今日、本屋をブラブラしていると「赤塚不二夫特集」なるコーナーが出来ていた。
「ええ? つ、ついに……(なにが?)」と思ったが、そうではない。
よくよく看板を見たら、「赤塚不二夫漫画家生活50周年記念フェア」と書いてあった。
でも、マンガ本自体はあまり置いてなくて、自叙伝や評論集のたぐいばかりが所狭しと並んでいた。
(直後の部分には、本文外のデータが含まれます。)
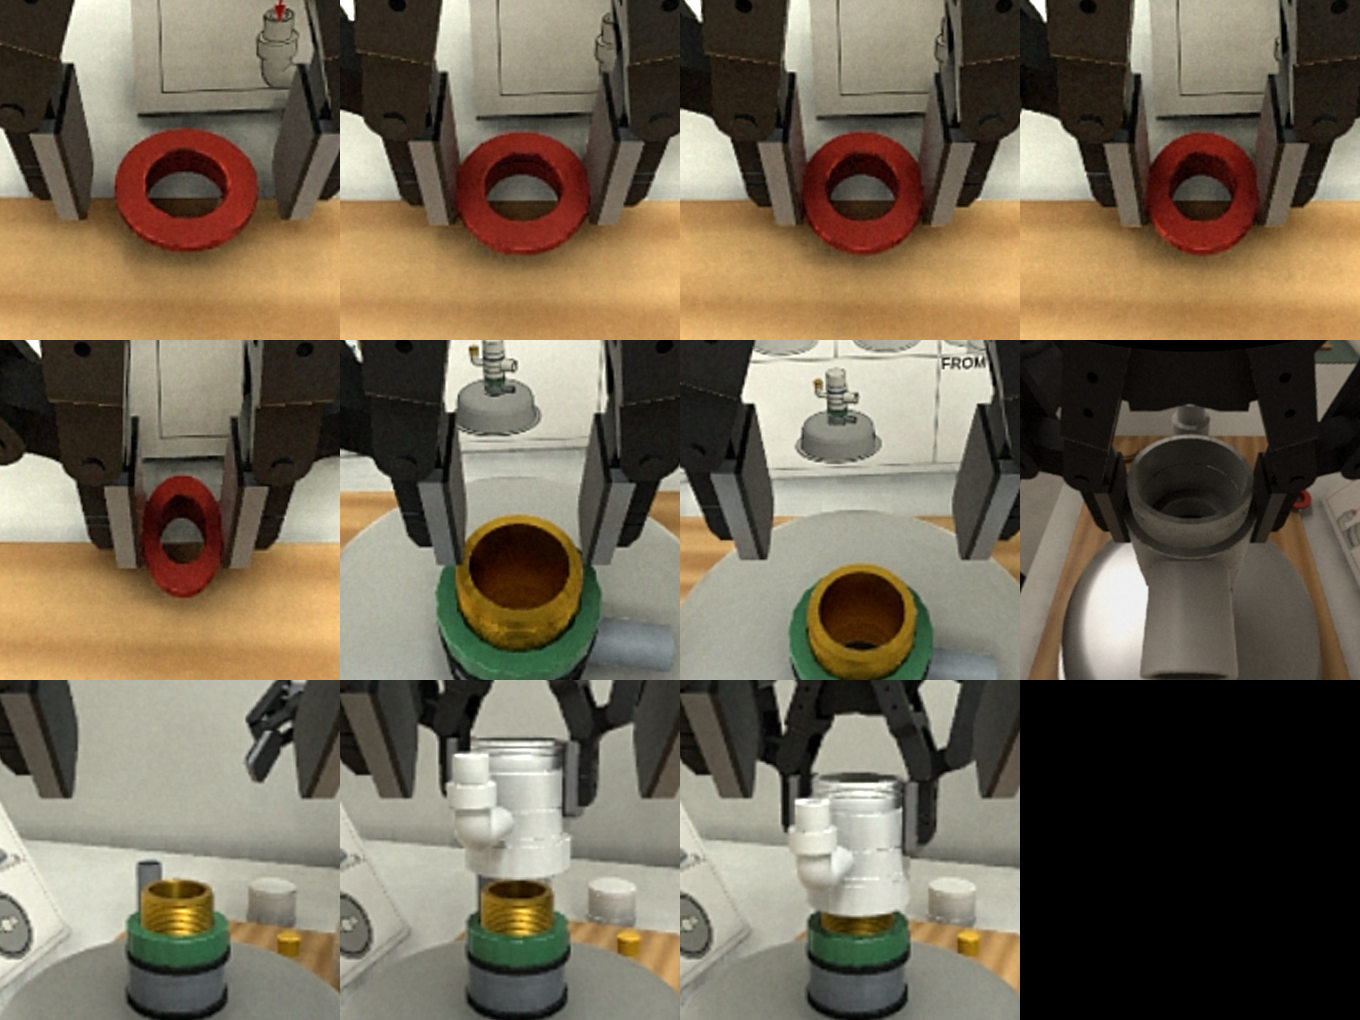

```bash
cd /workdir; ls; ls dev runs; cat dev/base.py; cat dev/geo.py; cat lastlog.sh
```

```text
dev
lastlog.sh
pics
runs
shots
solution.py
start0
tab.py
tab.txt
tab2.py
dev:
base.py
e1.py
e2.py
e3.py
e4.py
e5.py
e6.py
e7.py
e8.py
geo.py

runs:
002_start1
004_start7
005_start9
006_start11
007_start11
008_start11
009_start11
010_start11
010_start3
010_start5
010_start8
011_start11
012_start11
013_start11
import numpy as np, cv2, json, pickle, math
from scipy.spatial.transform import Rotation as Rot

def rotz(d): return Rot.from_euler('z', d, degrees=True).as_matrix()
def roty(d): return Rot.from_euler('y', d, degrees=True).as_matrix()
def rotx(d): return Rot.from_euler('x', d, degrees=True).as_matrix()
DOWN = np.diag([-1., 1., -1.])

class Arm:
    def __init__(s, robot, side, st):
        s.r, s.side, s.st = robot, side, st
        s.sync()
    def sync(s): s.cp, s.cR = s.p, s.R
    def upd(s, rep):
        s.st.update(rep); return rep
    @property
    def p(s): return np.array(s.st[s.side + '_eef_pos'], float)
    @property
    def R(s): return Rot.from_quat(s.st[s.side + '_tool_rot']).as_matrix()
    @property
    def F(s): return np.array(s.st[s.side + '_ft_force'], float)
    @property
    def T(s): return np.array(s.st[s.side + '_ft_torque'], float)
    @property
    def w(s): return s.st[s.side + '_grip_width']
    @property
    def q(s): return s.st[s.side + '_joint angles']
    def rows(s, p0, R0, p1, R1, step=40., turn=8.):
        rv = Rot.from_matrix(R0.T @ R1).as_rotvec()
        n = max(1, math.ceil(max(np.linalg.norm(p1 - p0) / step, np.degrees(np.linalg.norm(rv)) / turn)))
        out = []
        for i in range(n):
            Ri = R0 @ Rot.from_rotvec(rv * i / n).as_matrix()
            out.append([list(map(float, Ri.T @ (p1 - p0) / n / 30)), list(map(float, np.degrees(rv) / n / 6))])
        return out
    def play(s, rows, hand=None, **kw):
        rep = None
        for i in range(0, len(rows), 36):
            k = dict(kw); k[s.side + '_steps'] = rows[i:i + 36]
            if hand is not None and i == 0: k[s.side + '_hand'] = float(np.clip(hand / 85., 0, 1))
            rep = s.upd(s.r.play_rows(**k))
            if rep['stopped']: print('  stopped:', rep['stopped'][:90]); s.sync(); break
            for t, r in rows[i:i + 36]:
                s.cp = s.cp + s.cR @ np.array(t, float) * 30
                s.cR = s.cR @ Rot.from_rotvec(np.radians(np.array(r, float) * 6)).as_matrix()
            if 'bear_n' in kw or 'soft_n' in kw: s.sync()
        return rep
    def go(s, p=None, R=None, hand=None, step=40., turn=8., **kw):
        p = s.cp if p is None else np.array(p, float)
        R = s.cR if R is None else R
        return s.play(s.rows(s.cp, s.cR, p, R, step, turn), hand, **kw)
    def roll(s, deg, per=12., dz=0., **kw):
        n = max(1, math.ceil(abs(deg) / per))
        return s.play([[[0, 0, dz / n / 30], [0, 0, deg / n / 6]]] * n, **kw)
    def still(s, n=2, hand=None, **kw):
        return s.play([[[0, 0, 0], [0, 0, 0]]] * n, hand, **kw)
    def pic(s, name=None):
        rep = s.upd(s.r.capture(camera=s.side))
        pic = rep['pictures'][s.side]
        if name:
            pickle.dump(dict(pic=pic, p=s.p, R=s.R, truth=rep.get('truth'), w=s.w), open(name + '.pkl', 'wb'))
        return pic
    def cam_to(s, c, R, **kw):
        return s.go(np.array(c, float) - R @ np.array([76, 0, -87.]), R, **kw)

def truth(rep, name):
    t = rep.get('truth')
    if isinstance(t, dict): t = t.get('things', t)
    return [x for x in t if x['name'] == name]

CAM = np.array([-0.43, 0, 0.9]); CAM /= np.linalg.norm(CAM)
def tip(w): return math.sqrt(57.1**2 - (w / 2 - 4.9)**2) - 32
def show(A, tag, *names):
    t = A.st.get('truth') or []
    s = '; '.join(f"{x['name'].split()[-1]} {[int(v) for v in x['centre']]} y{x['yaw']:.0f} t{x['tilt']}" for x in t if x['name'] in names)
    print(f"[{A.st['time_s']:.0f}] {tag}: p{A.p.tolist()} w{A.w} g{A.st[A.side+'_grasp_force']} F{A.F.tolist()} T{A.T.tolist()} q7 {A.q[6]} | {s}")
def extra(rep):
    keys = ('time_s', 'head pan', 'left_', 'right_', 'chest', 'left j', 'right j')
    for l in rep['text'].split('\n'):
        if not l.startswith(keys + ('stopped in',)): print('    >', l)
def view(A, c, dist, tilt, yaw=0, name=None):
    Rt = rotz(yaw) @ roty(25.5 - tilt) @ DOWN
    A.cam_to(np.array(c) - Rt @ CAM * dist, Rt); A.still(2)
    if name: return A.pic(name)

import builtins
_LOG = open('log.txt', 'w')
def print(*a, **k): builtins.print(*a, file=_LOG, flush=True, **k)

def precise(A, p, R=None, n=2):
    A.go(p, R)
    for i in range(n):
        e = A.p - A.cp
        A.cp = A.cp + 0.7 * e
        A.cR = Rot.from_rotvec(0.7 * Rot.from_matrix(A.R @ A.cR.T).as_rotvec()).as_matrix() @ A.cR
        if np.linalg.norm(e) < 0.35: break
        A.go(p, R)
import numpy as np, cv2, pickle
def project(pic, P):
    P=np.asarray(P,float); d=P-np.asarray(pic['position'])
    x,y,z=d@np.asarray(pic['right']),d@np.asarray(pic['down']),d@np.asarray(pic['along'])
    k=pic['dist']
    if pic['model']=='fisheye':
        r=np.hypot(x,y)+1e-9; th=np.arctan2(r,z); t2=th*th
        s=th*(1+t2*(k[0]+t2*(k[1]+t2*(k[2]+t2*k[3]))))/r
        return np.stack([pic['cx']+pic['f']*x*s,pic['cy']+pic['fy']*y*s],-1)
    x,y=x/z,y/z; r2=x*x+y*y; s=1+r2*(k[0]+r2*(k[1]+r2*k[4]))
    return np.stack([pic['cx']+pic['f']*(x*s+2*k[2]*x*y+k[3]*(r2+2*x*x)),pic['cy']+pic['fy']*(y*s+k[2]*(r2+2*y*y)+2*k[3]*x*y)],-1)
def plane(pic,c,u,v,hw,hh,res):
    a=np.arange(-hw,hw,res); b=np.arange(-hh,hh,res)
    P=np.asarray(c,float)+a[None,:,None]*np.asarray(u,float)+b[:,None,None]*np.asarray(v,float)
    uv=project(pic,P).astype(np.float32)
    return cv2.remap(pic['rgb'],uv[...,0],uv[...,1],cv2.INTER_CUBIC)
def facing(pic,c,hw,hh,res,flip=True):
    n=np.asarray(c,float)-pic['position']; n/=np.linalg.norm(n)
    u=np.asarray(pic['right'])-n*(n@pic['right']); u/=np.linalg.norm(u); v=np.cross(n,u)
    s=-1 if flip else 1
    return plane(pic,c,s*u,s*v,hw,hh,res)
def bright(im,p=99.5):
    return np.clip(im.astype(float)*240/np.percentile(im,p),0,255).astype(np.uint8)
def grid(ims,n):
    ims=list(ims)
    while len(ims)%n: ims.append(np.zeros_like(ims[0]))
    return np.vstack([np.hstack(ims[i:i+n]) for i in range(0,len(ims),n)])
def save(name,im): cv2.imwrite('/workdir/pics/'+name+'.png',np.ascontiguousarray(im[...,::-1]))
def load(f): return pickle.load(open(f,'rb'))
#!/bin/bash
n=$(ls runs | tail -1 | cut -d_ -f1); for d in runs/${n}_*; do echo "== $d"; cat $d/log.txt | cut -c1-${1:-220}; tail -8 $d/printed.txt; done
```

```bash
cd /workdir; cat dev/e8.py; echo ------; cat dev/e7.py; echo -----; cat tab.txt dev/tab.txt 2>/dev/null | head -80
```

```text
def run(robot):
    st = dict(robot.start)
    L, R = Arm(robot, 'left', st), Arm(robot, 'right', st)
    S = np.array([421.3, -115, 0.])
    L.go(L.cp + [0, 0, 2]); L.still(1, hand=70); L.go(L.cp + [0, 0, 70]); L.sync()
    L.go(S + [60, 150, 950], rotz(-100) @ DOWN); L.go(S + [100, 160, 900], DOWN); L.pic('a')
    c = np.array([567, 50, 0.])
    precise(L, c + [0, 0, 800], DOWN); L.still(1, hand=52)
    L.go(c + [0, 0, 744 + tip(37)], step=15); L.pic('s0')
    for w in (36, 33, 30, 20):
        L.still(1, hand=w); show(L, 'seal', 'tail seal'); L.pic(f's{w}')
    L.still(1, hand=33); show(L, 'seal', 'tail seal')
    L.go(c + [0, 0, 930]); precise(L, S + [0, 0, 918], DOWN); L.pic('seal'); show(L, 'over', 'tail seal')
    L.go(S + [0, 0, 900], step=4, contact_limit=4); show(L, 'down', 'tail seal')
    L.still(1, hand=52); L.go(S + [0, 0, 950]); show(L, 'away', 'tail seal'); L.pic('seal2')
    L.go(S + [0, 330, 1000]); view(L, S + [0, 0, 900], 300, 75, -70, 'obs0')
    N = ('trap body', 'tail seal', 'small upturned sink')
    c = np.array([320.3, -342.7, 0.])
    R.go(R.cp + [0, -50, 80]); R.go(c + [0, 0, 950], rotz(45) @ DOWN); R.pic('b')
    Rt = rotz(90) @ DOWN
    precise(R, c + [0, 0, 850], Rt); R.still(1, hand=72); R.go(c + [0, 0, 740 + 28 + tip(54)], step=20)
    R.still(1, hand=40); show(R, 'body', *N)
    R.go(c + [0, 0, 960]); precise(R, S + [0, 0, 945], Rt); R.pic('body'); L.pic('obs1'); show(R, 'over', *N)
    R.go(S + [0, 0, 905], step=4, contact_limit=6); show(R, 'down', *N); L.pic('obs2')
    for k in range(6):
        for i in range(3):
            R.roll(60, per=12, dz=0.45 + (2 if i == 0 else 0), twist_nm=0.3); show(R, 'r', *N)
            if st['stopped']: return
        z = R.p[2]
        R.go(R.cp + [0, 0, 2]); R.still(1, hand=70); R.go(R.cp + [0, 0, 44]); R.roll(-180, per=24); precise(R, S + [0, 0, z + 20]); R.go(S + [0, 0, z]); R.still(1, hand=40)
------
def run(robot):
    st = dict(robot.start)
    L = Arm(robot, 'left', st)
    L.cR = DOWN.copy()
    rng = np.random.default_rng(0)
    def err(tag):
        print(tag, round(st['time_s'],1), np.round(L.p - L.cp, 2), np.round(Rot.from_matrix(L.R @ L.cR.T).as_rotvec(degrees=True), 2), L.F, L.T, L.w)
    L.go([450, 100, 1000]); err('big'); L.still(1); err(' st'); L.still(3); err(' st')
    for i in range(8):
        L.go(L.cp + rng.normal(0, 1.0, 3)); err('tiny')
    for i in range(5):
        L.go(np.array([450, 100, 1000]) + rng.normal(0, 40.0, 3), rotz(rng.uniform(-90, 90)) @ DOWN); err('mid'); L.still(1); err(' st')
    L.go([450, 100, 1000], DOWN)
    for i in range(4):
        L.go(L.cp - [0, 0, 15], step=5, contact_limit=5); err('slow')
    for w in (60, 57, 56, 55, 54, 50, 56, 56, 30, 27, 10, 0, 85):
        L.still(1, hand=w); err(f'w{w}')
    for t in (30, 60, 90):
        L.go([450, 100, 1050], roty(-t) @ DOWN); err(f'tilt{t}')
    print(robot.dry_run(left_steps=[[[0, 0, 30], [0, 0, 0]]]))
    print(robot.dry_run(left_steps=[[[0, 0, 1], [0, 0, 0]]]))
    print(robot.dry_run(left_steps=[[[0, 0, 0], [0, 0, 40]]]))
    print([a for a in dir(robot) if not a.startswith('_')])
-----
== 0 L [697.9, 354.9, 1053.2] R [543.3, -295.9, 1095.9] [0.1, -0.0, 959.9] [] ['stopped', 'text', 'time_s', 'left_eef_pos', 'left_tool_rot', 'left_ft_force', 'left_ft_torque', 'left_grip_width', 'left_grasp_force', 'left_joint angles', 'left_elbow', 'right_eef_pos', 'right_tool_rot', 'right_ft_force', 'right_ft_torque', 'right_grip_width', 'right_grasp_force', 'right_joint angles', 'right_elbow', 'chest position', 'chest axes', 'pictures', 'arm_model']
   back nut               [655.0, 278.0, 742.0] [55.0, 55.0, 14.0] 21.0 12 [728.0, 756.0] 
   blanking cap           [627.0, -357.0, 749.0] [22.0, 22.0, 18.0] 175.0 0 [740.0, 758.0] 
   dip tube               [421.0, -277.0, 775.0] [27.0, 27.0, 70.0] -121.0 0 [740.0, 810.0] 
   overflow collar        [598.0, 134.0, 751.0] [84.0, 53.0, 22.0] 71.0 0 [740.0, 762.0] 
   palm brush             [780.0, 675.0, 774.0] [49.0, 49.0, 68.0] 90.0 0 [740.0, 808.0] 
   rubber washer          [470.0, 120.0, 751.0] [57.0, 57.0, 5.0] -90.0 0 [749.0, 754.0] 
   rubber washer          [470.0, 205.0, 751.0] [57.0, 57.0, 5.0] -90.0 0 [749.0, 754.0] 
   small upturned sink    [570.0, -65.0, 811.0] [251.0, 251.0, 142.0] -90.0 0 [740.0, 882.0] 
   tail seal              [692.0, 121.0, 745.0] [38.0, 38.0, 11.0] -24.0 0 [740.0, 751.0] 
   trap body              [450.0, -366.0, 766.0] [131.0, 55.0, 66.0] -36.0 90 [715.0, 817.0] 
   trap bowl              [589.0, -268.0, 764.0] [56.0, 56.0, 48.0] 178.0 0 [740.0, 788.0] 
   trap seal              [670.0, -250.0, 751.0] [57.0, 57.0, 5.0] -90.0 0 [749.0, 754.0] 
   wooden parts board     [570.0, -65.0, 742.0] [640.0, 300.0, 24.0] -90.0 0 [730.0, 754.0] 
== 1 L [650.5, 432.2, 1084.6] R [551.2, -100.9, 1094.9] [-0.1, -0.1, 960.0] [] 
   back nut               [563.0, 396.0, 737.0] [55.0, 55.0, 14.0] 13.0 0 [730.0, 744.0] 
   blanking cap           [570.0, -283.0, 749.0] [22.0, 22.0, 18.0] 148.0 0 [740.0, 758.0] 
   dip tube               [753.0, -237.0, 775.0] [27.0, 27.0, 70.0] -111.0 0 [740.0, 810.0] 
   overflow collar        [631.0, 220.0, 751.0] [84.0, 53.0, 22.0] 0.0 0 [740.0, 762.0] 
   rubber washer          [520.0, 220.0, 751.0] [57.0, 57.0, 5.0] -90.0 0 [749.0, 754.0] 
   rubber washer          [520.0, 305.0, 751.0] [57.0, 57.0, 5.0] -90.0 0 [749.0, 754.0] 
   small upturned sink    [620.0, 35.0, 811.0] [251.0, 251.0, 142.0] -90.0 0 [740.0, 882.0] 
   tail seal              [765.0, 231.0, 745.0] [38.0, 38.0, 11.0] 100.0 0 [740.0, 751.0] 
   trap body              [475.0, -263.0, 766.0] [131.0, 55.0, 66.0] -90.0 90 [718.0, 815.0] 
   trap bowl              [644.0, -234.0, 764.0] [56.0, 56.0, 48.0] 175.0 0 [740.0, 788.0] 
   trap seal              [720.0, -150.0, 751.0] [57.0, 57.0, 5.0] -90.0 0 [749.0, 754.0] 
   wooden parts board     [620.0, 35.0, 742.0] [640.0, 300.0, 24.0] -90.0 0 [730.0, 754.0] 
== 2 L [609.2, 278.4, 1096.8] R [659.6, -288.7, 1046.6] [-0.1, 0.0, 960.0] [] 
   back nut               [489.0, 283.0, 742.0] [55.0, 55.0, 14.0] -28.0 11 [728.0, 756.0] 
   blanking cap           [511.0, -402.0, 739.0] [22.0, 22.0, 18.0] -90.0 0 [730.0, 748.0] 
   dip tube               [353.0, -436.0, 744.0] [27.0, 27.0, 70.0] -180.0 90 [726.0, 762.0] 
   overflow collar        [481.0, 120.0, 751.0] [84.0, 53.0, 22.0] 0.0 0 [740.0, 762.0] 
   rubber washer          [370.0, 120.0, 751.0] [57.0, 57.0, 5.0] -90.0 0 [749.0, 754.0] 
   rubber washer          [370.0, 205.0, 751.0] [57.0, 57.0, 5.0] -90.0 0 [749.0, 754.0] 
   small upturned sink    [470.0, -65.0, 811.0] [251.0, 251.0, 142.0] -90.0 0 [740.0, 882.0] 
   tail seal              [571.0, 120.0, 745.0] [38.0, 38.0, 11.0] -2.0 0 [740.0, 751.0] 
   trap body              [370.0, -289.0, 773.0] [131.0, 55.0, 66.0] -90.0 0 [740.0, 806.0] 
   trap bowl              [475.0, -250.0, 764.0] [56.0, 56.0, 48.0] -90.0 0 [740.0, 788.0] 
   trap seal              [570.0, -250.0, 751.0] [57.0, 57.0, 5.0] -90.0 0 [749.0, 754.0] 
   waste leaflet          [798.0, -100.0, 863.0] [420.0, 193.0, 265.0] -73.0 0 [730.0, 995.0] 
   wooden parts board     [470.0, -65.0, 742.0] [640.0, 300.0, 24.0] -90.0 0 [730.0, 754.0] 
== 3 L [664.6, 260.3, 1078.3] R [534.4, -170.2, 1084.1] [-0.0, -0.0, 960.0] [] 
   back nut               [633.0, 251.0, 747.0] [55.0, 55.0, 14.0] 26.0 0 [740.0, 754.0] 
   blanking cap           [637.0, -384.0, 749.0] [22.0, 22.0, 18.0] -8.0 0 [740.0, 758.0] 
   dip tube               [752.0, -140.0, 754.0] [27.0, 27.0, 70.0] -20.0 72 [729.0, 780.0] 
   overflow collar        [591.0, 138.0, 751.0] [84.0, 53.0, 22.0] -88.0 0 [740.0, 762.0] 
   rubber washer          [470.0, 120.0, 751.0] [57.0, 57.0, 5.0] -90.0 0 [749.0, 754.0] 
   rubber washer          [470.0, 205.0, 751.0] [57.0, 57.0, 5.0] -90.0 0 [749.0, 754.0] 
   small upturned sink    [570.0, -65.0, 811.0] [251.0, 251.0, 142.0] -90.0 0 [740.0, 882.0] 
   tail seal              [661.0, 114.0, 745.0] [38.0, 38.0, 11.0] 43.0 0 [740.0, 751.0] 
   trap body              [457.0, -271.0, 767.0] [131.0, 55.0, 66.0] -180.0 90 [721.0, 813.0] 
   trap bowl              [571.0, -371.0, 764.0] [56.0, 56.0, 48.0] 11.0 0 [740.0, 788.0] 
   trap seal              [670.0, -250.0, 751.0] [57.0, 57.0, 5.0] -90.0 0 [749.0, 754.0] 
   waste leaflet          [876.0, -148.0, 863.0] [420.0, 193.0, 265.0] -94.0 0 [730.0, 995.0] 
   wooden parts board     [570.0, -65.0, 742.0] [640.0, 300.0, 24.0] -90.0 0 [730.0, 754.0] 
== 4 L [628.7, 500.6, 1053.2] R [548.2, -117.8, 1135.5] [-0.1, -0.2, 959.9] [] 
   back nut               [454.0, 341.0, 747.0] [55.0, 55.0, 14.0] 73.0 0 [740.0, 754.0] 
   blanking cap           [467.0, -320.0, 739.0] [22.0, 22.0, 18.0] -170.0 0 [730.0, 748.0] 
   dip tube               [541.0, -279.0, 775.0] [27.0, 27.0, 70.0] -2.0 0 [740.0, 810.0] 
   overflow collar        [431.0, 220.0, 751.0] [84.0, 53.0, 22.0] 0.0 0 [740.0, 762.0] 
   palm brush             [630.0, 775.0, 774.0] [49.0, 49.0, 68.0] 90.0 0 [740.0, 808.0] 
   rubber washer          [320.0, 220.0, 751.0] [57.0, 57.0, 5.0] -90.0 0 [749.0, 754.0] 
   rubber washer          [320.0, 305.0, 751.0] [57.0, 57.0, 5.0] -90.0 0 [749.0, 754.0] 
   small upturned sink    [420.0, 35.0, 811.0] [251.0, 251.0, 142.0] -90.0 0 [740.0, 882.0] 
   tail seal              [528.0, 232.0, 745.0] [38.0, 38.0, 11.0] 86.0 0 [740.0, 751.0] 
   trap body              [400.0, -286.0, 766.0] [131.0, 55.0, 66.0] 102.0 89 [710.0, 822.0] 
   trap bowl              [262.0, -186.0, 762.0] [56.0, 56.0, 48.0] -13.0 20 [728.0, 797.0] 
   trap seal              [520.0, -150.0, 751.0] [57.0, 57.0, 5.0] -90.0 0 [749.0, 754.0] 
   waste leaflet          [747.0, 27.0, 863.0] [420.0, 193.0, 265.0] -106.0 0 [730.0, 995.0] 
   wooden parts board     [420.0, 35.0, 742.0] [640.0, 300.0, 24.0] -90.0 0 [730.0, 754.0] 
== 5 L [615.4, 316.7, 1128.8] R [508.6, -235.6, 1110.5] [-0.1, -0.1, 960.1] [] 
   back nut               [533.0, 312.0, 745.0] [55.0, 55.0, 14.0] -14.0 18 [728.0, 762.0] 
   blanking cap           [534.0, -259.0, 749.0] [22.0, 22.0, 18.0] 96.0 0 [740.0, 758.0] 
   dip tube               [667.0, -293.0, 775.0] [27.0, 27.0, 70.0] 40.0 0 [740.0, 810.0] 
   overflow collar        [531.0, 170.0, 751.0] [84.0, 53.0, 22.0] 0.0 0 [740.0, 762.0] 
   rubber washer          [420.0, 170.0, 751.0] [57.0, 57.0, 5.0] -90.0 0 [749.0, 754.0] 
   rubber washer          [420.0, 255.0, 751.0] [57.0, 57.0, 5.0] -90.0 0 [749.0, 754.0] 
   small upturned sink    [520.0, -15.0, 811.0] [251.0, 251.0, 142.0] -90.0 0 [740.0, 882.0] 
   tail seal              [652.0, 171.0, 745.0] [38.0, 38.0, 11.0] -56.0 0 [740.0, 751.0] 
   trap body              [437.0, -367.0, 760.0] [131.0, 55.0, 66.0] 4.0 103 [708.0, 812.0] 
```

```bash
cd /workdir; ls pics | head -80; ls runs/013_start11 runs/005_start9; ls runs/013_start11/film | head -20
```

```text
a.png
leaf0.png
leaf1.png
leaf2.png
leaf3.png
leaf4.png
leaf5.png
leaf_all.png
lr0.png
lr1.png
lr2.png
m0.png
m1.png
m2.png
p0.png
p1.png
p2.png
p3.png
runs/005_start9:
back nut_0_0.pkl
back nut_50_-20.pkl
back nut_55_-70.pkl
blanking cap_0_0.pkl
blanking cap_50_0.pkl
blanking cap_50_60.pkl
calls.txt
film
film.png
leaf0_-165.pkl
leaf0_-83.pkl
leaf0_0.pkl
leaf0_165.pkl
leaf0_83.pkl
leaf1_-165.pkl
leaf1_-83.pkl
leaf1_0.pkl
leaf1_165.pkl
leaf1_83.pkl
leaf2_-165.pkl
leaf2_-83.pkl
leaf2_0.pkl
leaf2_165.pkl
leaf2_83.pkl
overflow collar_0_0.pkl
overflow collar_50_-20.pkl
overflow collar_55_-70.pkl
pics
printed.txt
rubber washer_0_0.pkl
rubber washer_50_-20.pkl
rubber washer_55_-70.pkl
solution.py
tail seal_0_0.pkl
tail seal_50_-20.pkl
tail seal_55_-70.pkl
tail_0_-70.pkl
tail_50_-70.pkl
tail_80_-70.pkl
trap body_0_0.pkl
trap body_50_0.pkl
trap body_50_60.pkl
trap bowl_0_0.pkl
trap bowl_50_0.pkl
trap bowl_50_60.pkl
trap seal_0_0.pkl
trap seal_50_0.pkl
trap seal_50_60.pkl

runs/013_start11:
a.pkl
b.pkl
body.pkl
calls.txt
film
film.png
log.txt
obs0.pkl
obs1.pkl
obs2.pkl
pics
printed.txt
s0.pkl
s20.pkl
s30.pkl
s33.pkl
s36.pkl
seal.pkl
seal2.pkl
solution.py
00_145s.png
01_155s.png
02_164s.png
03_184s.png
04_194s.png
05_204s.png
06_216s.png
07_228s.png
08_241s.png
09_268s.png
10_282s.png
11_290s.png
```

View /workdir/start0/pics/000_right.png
そこでふと思ったのだが、今の時代、「赤塚漫画」ってどれぐらい読まれているのだろうか?
アニメの話ではない。まして「RIP SLYME」のアルバムジャケットの話でもない。
正真正銘の、雑誌に載っていた「赤塚漫画」のことだ。
最近ではほとんど誰も、ちゃんと読んだことがないのではなかろうか?

実はわたしは、「おそ松くん」「天才バカボン」等々、赤塚不二夫の漫画はほとんど読破している。
と言っても、わたし自身、赤塚不二夫の「全盛時代」からは少しズレている。
小学生のころ、周りのみんなが「ドラえもん」や「Dr.スランプ」とかを読んでいた時期に、なぜかわたしだけが、「バカボン」等のトチ狂ったようなエロまがいのナンセンス・ギャグを、一心不乱に読みふけっていたのである(われながら変な子ども時代だ 笑)。
普通の本屋とかには売っていないもんだから、市内の古本屋などを駆けずり回って買ったものだ。
つまり、もはやその時代(昭和50年代中頃)から、
赤塚不二夫は「過去の人」になりつつあったと言うことだ。

しかし、それはあまりにも「もったいない」ことだと思う。
「赤塚漫画」は今でも(いや、今だからこそ)、もっと再評価されるべきだと、わたしは思う。

例えば「天才バカボン」について言うなら、
アニメなどでは絶対表現できないような、究極の「実験作品」のオンパレードであった。
「バカボン」も「パパ」も「ママ」も「ハジメちゃん」も、誰ひとり出てこないで、
まったく関係のない人物が、なぜか主人公として登場し、そのまま話が展開して終わる…などというようなことは「日常茶飯事」だったし、
どうみても落書きとしか思えないような、「左手で書いた」作品もある。
さらには「実物大」と称して、バカボンとパパの顔だけが、見開きでデカデカと描いてあったり、
果てはフキダシの中に絵を描いて、絵を描くべき部分には「パパが全裸になって走っている」などと説明文が書いてあるような、とんでもない作品もある。
そのあまりの革命的な「実験的ギャグ」に、さっぱり笑えないくらいだった(?)。

その後、山上たつひこ、鴨川つばめ、小林よしのり、吉田戦車等といった、数多くのギャグ漫画家が登場してきたが、「赤塚漫画」を越えたモノを、わたしは今だかつて見たことがない。
彼は「ギャグ漫画」の創始者でもあり、また同時に破壊者でもあった。
こんなすごい漫画家はもう二度と出てこないであろう。
あぁ、赤塚不二夫よ、永遠なれ。……合掌。(い、いや、間違えた)

筆者註:
なんだか「お叱りの言葉」が来そうな、ムチャクチャな文章になってますが、もちろんこれは、わたしなりの赤塚不二夫先生への最大級のリスペクト表現であります。